Let $$P(n)$$ be the statement that $$n^{2}-n+41$$ is prime, then which of the following is not true ?

A
$$P(2)$$

B
$$P(3)$$

C
$$P(41)$$

D
none of these

Solution

given that $$\displaystyle P\left ( n \right )=n^{2}-n+41$$

$$\displaystyle P\left ( 2 \right )=2^{2}-2+41=43$$ (prime true)

$$\displaystyle P\left ( 3 \right )=3^{2}-3+41=47$$ (prime true)

$$\displaystyle P\left ( 41\right )=41^{2}-41+41=\left ( 41 \right )^{2}$$

$$\displaystyle \therefore P\left ( 41 \right )$$ is not true

Ans: C
Question 8
1 / -0

Let $$P\left ( n \right ):2^{n}> n, \forall n\in N$$ and $$2^{k}> k, \forall n=k$$, then which of the following is true $$\forall k\geq 2$$?

A
$$2^{k}> 5k> 1$$

B
$$2^{k+1}> 2k> k+1$$

C
$$2^{k}> 2\left ( k+1 \right )> k$$

D
None of these.

Solution

$$\quad{ 2 }^{ k }>k$$, $$\forall n=k$$
So, $${ 2 }^{ k+1 }>k+1$$ ...(i)

Also, $$k+k>k+1$$, $$\forall k\ge 2$$
$$\Rightarrow 2k>k+1$$ ...(ii)

And $${ 2 }^{ k+1 }>{ 2 }^{ k }>2k+1$$ ...(iii)
From (i), (ii) and (iii), we get option $$B$$.
Question 9
1 / -0

The inequality, $$P(n)=n!> 2^{n}$$ is true for

A
$$n\geq 4$$

B
$$n> 1$$

C
$$n> 2$$

D
$$\forall n\in N$$

Solution

$$\displaystyle P\left ( n \right )= n!> 2^{n}$$

$$\displaystyle \therefore P\left ( 1 \right )= 1!> 2^{1} $$ (false)

$$\displaystyle P\left ( 2 \right )= 2!> 2^{2}=4$$ (false)

$$\displaystyle P\left ( 3 \right )= 3!> 2^{3}$$ or $$\displaystyle 6> 8$$ (false)

$$\displaystyle P\left ( 4 \right )=4!> 2^{4}$$ or $$\displaystyle 24> 16 $$ (true)

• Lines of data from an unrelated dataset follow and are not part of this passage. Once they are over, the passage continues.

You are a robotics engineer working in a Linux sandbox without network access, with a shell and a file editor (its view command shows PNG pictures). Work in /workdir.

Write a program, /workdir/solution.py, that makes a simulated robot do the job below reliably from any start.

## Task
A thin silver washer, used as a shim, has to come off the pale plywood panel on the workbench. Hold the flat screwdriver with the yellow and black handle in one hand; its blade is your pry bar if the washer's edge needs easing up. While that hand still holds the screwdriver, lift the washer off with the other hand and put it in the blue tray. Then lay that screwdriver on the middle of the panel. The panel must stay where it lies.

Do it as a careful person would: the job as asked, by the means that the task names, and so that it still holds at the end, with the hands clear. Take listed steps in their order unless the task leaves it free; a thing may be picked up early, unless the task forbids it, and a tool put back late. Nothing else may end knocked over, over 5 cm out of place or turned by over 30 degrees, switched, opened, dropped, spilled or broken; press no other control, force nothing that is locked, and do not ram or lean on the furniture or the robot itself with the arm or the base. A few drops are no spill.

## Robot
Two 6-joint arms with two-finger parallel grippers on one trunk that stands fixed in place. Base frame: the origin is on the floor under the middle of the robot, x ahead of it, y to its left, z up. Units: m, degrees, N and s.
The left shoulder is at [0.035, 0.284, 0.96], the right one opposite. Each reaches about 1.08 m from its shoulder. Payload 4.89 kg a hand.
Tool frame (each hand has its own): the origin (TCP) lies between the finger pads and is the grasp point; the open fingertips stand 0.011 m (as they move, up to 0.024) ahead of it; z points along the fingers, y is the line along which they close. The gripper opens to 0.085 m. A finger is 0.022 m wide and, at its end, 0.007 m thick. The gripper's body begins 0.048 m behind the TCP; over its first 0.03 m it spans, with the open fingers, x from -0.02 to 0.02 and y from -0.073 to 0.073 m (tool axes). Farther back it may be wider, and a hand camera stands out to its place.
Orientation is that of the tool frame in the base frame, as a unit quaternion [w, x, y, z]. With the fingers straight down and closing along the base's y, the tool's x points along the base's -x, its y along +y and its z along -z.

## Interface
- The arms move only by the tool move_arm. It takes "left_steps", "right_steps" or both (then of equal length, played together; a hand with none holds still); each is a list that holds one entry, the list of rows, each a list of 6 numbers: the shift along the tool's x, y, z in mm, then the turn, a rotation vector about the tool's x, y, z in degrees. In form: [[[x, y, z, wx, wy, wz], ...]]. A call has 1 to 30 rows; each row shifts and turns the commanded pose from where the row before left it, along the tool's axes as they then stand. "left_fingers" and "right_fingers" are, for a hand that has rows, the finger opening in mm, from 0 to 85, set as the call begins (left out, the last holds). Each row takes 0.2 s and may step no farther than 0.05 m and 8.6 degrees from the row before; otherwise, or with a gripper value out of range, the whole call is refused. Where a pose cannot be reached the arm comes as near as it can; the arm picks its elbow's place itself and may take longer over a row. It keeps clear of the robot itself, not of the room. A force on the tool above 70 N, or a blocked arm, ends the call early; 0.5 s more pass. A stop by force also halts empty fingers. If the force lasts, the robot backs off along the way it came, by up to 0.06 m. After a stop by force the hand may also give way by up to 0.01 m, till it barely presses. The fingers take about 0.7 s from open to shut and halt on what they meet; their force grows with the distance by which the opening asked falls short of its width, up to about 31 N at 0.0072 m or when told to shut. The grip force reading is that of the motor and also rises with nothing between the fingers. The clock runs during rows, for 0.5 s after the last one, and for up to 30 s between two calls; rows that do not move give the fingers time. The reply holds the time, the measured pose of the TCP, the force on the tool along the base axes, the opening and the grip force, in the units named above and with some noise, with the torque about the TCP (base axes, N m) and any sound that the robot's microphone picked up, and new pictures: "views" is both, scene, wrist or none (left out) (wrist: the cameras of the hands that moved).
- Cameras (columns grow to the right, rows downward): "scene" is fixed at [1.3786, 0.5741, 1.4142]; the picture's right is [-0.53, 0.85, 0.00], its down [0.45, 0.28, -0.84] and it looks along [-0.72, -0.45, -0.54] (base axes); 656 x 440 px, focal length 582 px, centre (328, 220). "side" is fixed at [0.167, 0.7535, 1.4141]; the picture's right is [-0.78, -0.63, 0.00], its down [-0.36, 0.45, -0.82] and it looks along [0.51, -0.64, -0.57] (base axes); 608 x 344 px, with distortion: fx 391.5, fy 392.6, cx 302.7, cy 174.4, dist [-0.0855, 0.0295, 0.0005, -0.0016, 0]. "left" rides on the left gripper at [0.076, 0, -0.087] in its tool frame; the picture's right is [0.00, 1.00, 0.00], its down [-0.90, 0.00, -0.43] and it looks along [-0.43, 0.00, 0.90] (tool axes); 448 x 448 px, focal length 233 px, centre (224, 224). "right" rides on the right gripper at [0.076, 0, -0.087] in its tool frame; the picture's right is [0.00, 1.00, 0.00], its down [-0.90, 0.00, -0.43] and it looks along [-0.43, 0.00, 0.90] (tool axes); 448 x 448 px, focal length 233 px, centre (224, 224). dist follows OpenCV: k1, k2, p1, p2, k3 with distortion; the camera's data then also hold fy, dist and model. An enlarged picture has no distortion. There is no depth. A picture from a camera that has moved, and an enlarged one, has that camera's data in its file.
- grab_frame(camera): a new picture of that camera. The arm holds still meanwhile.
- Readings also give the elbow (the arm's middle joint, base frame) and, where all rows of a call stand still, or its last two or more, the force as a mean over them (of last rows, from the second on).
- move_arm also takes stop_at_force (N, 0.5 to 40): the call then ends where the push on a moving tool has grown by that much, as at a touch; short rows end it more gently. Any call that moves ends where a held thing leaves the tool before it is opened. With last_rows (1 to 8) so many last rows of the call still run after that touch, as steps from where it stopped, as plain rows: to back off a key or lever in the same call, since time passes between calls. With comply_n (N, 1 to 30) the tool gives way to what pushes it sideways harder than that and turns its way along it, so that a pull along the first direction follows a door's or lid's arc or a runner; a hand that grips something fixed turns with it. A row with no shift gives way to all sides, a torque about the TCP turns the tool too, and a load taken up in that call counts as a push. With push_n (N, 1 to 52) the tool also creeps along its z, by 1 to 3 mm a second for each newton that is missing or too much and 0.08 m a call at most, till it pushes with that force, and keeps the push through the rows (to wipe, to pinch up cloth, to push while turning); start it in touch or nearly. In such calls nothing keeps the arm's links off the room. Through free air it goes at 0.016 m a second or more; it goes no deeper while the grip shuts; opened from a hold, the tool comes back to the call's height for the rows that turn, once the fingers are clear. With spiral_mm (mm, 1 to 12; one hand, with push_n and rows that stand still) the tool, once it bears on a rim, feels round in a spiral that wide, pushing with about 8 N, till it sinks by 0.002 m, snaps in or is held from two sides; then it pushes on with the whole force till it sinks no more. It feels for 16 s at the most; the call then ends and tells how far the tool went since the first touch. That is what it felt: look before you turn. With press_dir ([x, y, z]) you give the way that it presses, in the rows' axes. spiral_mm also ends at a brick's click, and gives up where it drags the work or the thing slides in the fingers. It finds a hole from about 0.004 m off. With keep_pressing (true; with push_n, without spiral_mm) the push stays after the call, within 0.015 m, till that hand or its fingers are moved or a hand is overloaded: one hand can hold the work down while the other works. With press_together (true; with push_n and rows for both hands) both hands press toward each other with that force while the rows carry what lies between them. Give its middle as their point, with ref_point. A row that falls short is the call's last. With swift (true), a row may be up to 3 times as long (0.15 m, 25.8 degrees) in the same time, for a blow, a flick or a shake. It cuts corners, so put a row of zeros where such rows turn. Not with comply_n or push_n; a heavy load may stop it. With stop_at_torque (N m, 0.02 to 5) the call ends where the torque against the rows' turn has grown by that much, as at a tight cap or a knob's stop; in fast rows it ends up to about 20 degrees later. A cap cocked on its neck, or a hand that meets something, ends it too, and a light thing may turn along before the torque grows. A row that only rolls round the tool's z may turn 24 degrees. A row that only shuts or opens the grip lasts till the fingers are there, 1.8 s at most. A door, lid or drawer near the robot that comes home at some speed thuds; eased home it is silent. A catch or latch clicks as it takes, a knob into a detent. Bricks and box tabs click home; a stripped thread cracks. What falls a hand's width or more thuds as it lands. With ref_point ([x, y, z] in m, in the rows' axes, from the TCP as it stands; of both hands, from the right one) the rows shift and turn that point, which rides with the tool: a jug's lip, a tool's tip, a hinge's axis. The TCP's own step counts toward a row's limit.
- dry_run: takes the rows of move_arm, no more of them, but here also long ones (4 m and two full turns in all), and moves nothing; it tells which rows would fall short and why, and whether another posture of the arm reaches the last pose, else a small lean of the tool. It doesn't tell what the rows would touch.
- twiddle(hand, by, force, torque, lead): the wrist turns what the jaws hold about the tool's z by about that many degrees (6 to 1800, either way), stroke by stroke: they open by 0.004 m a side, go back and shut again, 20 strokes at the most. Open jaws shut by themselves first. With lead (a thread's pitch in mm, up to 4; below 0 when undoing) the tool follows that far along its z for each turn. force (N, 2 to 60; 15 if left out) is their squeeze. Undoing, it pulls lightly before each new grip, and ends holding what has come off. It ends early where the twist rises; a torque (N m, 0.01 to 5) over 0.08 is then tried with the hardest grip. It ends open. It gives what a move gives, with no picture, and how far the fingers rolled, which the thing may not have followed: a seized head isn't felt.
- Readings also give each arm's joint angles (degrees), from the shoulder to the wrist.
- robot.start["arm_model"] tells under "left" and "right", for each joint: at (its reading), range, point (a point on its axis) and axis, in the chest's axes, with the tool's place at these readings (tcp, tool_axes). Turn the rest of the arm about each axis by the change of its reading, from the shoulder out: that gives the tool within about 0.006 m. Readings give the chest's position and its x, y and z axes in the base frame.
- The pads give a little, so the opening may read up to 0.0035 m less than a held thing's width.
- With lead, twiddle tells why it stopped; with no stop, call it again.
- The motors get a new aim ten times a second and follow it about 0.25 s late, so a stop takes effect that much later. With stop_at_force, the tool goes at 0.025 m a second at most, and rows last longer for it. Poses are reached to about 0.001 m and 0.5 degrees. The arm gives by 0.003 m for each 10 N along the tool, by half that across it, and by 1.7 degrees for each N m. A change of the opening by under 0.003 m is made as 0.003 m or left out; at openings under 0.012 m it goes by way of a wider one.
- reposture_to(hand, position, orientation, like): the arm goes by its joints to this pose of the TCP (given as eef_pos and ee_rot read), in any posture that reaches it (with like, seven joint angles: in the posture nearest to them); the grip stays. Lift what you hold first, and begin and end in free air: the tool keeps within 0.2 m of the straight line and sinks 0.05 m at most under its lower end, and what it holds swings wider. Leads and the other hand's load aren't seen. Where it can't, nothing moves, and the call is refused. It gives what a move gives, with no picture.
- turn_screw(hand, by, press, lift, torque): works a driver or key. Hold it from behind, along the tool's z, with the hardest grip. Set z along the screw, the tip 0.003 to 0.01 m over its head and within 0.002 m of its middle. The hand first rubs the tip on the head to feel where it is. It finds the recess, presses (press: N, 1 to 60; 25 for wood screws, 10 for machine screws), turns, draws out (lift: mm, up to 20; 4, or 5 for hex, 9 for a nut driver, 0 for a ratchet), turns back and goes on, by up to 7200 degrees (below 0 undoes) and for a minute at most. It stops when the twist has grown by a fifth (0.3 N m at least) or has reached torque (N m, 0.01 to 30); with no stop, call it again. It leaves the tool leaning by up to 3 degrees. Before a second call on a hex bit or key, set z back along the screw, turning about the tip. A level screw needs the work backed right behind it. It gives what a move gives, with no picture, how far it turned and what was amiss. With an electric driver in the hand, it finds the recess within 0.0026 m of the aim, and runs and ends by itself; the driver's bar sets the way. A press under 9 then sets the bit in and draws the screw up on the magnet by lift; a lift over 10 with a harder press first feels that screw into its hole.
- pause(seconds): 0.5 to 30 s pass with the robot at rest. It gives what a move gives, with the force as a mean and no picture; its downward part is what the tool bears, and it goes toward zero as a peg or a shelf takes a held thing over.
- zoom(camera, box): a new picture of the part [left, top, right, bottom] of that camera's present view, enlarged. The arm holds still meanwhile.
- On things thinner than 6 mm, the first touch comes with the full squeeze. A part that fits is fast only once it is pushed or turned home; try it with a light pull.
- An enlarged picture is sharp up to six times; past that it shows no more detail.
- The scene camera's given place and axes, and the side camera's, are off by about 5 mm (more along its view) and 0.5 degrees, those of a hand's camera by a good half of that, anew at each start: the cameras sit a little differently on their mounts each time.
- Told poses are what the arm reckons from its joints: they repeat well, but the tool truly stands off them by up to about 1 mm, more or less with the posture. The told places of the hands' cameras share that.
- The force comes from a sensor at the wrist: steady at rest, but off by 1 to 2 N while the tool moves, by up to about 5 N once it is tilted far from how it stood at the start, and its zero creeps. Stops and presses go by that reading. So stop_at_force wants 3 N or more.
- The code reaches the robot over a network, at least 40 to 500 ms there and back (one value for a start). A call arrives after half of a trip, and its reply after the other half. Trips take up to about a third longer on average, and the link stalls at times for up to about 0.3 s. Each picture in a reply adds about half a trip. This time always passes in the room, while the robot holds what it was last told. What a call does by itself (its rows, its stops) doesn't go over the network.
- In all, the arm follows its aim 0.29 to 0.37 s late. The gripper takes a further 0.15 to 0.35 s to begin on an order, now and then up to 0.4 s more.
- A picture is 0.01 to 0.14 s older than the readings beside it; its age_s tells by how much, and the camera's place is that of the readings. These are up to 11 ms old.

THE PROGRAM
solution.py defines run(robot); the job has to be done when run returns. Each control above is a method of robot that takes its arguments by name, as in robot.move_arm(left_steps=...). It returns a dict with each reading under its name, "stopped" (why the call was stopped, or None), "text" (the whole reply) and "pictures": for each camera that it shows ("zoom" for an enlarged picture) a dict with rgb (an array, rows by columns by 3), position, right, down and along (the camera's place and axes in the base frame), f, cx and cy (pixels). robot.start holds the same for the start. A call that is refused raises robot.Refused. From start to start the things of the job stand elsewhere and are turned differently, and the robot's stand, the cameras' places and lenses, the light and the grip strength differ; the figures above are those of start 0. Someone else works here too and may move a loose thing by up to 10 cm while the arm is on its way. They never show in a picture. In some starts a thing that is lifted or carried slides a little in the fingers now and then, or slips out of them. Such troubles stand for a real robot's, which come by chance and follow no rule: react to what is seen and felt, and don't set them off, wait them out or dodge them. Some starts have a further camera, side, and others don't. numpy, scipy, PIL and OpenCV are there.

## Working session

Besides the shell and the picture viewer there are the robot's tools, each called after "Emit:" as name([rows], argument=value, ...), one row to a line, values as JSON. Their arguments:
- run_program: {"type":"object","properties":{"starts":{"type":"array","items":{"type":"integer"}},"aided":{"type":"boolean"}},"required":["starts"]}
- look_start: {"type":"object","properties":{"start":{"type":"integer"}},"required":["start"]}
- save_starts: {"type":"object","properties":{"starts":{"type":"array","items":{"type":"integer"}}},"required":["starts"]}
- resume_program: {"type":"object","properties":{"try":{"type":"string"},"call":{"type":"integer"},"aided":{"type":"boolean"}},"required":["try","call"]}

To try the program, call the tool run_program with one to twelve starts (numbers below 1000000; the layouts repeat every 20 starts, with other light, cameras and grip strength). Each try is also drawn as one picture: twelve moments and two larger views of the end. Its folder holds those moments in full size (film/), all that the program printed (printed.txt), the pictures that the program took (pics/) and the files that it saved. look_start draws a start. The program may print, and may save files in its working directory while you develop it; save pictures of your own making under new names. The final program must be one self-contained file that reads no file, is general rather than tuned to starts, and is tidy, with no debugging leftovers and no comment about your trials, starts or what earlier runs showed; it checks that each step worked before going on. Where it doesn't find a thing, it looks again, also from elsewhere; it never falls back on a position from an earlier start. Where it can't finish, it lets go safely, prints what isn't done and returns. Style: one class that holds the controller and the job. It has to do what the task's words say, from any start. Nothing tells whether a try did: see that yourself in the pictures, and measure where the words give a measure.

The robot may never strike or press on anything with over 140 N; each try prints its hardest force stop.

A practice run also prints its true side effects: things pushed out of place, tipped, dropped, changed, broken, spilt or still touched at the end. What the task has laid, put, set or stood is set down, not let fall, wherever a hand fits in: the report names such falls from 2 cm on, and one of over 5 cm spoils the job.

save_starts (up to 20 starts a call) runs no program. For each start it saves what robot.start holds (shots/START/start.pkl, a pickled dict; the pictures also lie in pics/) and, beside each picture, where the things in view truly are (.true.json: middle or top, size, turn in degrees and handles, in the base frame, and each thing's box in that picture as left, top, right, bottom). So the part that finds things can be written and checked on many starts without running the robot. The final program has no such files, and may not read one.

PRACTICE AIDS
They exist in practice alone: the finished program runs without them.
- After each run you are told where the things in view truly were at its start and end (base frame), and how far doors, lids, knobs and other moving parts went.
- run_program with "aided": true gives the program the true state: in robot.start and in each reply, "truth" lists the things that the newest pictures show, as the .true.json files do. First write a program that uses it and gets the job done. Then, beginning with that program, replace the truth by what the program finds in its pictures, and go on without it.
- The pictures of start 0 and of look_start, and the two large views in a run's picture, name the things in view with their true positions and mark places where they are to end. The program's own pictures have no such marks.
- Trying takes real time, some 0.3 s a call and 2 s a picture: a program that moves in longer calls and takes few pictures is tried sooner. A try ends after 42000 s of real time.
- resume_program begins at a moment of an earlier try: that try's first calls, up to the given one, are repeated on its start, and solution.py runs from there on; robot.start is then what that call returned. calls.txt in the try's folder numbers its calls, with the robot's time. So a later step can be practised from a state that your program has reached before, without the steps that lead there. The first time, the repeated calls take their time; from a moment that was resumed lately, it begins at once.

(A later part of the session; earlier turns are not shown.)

Hence, inequality holds if $$\displaystyle n\geq 4.$$

Ans: $$n \ge 4$$
Question 10
1 / -0

Let $$P\left ( n \right ):a^{n}+b^{n}$$ such that $$a, b$$ are even, then $$p(n)$$ will be divisible by $$a + b$$ if

A
$$n> 1$$

B
$$n$$ is odd

C
$$n$$ is even

D
none of these

Solution

$$\displaystyle P\left ( n \right )=a^{n}+b^{n}\,\,\,\,\forall n \epsilon N.$$

$$n=1$$

$$\displaystyle \therefore p\left ( 1 \right )= a+b $$ which is divisible by $$a+b.$$

$$n=2$$

$$\displaystyle \therefore P\left ( 2 \right )=a^{2}+b^{2} $$ not divisible by $$a+b$$

$$n=3$$

$$\displaystyle \therefore P\left ( 3 \right )=a^{3}+b^{3}=\left ( a+b \right )\left ( a^{2}-ab+b^{2} \right ) $$ which is divisible by $$a+b.$$

with the help of induction, we conclude that p(n) will be divisible by $$a+b$$ if $$n$$ is odd.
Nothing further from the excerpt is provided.